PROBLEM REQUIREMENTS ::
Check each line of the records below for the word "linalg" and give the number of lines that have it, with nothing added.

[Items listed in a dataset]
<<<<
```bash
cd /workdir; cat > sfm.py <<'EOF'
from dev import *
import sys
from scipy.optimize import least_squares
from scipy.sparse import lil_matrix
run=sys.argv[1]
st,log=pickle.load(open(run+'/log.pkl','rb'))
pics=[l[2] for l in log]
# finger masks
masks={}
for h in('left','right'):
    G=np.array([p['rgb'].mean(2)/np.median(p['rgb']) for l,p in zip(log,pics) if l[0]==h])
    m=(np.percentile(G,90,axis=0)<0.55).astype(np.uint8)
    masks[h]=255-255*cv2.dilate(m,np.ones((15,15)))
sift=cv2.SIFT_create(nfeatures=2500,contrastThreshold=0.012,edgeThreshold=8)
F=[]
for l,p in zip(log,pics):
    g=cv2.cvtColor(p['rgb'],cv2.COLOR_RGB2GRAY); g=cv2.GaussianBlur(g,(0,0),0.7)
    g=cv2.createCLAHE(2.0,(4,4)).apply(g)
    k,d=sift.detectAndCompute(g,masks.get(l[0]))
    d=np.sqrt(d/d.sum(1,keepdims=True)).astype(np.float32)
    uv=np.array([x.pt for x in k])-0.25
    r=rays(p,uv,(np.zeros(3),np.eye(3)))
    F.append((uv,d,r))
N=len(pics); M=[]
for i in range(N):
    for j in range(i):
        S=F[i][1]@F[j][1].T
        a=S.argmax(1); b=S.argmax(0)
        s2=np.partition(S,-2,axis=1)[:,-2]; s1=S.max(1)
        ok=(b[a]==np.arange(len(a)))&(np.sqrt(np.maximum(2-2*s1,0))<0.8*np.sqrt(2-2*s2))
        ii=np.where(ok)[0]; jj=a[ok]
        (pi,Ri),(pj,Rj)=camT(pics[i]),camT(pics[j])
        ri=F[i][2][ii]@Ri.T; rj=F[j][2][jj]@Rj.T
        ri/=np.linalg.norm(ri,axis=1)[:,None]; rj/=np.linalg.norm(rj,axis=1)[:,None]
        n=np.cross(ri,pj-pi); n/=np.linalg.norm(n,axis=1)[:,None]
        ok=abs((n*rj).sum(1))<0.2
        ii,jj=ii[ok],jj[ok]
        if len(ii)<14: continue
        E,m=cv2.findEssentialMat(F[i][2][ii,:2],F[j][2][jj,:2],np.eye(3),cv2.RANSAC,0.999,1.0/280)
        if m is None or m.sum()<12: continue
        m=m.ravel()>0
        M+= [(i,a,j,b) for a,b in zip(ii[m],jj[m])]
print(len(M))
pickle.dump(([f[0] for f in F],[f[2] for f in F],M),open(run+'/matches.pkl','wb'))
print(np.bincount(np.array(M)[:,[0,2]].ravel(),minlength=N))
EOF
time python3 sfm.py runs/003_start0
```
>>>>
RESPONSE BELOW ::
2